Starting Nov. 1, 2021, providers got a one-time Medicaid reimbursement increase that raised hourly Medicaid rates for personal assistance services from $19.50 to roughly $20.50, according to a memo issued by the Maryland Department of Health on Nov. 3.

At this time the state of Maryland has no current legislation that requires home care agencies to report their worker’s wages to the state. During the 2020 Legislative Session, a bill was introduced in the Maryland Legislature that would have required that homecare agencies receiving Medicaid money report to the state how much they pay their workers with that money.

Maryland Senate Bill 384 was passed in the 2021 Regular Legislative Session, however, it didn’t include the reporting provisions because the homecare groups objected to the reporting, Rodwin said.

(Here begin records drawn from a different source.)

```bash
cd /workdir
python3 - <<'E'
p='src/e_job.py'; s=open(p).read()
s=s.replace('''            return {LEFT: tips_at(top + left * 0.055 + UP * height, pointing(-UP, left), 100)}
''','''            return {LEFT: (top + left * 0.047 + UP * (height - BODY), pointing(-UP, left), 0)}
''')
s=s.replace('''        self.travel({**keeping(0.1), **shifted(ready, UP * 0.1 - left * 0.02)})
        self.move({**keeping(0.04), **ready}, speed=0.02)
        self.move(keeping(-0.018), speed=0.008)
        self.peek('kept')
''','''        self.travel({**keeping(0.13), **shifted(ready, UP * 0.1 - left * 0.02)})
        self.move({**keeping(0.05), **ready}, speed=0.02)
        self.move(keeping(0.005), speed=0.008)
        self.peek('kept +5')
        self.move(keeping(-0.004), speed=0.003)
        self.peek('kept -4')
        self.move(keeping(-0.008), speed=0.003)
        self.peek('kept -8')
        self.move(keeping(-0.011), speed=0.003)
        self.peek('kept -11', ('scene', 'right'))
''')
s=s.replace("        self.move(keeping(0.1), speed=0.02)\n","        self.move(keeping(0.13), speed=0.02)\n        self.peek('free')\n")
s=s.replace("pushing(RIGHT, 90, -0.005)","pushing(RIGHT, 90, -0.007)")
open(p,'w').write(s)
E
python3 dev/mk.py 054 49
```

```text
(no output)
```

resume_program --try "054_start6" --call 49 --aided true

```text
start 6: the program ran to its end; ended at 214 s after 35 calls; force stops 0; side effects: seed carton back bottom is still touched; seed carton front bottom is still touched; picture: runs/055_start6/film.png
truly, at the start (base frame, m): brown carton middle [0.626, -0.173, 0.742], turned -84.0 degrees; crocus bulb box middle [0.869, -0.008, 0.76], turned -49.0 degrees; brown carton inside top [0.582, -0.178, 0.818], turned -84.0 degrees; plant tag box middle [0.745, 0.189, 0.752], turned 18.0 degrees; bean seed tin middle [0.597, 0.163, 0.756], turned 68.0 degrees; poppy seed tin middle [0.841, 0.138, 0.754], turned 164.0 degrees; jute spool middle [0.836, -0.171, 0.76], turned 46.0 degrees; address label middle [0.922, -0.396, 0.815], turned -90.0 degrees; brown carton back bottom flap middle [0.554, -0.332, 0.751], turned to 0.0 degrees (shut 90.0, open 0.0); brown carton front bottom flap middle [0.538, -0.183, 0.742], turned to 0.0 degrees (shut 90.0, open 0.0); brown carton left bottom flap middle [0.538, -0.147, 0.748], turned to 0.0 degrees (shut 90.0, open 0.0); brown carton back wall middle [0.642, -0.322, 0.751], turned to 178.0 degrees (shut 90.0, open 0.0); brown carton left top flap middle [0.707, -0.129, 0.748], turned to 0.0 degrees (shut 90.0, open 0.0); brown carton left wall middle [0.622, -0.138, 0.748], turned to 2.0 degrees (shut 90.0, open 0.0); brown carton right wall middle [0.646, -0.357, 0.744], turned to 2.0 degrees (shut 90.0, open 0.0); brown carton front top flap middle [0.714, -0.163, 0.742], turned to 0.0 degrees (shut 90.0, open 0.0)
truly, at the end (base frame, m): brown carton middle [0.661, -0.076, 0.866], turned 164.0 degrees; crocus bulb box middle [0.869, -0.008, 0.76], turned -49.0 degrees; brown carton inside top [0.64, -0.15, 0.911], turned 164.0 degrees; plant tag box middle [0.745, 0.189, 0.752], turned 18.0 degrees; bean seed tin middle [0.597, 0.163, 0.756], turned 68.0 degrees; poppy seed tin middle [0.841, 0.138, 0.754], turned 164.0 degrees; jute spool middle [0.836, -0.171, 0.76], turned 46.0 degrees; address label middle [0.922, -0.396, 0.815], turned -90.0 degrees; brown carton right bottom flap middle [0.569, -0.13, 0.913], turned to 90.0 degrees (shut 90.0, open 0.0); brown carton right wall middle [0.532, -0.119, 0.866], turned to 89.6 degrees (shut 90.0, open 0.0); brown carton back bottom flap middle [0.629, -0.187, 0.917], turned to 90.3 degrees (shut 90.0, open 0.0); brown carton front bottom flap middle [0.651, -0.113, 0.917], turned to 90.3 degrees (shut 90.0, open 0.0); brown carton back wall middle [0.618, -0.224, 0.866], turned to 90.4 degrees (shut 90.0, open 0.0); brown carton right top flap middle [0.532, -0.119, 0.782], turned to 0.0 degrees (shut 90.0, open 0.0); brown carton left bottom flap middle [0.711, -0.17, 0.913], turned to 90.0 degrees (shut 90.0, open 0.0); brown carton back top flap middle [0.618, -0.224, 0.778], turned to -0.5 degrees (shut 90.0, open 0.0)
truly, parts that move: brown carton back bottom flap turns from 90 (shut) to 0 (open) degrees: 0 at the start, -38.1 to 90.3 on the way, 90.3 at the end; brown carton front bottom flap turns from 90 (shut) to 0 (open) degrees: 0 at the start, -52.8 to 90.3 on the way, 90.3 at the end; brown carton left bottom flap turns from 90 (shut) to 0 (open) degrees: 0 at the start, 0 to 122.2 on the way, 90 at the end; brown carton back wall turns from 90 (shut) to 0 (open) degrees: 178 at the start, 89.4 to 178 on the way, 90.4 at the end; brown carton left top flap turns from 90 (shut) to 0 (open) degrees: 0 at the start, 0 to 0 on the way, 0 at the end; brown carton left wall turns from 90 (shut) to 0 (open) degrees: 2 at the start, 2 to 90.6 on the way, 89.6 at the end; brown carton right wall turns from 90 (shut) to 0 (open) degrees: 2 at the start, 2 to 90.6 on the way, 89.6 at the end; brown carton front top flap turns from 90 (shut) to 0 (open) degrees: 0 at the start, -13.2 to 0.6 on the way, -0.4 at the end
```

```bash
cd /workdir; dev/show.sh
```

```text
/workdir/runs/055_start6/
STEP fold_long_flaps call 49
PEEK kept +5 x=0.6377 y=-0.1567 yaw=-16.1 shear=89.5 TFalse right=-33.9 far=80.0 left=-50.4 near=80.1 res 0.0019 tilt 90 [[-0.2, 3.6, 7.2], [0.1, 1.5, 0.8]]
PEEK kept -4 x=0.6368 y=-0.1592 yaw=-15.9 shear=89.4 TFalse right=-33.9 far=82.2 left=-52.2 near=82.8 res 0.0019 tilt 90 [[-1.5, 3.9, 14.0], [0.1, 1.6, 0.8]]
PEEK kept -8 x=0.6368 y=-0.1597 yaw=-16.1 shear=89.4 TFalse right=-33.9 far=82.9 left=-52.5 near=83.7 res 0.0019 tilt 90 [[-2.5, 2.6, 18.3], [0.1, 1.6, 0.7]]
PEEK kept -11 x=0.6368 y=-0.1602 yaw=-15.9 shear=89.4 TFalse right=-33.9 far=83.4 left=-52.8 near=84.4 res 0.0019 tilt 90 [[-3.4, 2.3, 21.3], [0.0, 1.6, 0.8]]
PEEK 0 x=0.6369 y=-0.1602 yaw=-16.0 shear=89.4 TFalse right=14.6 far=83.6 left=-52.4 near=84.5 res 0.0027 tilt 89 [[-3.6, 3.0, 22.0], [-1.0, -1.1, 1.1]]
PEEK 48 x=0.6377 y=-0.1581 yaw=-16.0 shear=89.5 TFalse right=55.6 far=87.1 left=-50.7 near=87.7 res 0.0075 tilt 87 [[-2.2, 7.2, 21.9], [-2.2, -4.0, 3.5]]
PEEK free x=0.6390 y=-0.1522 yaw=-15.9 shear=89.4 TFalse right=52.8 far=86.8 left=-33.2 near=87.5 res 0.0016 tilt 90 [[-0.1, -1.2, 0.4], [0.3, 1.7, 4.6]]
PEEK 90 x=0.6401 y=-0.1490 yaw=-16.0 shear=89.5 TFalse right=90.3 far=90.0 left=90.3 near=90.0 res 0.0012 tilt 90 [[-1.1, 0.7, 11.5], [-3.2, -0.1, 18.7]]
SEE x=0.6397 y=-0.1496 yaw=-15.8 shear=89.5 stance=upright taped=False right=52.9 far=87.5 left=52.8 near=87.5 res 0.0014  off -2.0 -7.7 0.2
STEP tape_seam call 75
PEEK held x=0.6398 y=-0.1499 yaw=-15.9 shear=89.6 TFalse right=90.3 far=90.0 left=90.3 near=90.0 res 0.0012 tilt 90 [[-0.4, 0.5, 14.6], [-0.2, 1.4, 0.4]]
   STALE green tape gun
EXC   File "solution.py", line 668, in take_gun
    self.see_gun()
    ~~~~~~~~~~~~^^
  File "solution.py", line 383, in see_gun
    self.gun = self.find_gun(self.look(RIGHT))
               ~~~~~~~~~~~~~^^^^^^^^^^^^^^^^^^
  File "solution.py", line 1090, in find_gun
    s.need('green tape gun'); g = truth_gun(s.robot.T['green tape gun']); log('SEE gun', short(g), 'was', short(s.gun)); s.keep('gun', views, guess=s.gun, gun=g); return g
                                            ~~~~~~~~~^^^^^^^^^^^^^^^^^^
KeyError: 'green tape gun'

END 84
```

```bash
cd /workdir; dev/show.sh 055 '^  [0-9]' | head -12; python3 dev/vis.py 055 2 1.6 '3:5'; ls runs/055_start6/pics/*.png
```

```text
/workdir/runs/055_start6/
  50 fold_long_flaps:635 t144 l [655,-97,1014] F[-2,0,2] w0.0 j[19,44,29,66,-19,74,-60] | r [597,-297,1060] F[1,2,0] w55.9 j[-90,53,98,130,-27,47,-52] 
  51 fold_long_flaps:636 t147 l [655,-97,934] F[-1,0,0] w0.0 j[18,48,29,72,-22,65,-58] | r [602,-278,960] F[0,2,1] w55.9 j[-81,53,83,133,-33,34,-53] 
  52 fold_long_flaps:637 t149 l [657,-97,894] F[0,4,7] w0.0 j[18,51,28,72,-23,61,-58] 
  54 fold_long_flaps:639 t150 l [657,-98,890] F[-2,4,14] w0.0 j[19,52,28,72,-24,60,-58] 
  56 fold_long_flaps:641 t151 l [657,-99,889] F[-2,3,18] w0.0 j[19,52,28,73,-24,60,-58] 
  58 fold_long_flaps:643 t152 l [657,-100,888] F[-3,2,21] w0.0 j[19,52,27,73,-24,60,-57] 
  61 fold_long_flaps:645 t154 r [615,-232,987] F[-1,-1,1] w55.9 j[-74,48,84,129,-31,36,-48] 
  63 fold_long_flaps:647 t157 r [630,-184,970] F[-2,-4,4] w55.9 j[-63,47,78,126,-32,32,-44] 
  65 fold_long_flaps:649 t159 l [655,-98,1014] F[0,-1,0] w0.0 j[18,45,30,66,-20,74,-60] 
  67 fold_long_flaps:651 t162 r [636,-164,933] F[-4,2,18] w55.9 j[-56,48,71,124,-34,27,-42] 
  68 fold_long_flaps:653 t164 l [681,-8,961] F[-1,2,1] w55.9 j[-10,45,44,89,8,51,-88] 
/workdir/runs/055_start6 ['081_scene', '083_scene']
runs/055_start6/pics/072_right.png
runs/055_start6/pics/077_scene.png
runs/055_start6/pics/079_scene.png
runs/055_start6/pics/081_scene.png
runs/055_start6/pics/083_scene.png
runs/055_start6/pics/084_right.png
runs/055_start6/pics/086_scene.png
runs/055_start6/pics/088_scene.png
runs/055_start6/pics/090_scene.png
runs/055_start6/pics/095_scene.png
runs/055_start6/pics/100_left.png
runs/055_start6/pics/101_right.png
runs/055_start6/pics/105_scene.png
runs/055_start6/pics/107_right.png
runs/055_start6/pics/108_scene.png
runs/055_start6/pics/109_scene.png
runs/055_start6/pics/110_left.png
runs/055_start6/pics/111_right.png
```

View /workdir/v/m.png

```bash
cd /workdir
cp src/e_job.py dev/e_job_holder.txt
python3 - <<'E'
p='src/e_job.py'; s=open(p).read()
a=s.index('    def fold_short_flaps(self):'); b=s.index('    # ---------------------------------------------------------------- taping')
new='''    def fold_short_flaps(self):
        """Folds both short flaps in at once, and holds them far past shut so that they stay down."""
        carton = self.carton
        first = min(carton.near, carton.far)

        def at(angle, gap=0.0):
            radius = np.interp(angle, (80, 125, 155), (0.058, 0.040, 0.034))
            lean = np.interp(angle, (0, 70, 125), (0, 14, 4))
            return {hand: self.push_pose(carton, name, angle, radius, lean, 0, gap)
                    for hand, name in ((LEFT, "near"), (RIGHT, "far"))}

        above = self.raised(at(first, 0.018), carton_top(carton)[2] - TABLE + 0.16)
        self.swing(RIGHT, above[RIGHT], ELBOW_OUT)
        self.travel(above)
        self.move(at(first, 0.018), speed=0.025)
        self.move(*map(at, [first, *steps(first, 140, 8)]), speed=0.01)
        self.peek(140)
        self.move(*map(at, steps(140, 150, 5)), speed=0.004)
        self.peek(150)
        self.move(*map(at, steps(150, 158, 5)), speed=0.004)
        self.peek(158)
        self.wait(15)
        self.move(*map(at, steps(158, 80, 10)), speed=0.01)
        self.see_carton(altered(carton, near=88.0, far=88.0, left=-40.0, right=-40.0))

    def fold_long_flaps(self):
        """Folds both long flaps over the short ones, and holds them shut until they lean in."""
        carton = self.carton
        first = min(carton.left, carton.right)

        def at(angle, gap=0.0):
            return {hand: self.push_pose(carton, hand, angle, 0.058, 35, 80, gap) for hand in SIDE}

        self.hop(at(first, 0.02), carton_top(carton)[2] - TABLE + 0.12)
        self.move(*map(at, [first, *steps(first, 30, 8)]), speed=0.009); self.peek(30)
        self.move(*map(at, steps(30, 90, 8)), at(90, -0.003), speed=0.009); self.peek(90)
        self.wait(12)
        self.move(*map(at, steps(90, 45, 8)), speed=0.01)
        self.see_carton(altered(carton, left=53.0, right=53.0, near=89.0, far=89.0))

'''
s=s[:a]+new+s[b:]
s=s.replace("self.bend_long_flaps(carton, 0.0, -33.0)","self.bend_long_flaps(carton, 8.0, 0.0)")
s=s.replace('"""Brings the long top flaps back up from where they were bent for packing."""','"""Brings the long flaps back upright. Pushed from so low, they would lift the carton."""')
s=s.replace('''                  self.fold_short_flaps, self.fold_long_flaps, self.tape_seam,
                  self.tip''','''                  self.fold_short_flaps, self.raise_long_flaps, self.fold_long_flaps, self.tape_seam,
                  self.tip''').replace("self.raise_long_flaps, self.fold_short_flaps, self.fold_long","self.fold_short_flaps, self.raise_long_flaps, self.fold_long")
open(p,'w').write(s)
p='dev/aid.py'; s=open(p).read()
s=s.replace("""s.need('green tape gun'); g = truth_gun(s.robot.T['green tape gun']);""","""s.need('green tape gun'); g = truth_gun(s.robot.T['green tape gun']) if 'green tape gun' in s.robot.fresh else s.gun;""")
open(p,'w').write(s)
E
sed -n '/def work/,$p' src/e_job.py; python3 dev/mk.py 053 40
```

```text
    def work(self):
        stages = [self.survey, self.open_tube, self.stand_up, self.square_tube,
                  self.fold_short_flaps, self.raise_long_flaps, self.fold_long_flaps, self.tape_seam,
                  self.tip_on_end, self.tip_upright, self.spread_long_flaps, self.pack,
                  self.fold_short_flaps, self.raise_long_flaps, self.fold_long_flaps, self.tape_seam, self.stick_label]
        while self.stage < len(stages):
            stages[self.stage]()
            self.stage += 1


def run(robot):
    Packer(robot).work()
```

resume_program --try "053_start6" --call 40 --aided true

“The state needs to know [and] policymakers need to know how much these workers are being paid, and what other attributes that their jobs are so that they can make policies for the state funded workforce, and the failure to ask for that information is in part why we have this massive worker shortage now,” Rodwin said.

The lack of wage reporting accompanied by the unspecific terms of how the 75% Medicaid rate increase should be used by Medicaid-funded agencies, the use of funds to increase the wages of home care workers is left to the discretion of the agency.

Maryland’s initial spending plan announced in mid-July also did not include how the rest of the funding would be allocated but said that “plans for the remaining funds are under consideration and will include stakeholder input.”

When several weeks passed without a forum for stakeholder input, advocacy groups like 1199SEIU United Healthcare Workers East, Public Justice Center, and Maryland-National Capital Homecare Association banded together to bring attention to its non-existence.

On Sept. 15, 2021, the network of organizations and advocacy groups wrote a letter to Maryland Department of Health Secretary Dennis R. Schrader to express their concerns over the lack of stakeholder engagement for funding that didn’t happen prior to the release of the plan nor after.

“MDH [Maryland Department of Health] did not establish a process by which stakeholders could submit written comments on how the money should be spent. Nor has MDH published the letters that some stakeholders nevertheless sent to MDH outside the formal process. In short, MDH did not establish any process for stakeholder input whatsoever,” the letter said.

It was only after the letter was received that the Maryland Department of Health followed up with the network’s request that they “establish an organized, public process to engage, seek input from, and update stakeholders concerning these critically important federal funds.”

The Southern Maryland Chronicle reached out to the Maryland Department of Health for comment regarding the decision to not include a wage pass-through in its plan, intended uses for the remaining 25%, and the lapse in time between the plan and executing a platform for stakeholder engagement. A media representative for the Maryland Department of Health directed The Southern Maryland Chronicle to refer any inquiries to the Maryland Medicaid Public Notices page.

Public comment forms are due no later than Monday, Nov. 15, 2021. Submissions can be filled out digitally on the Maryland Department of Health’s website.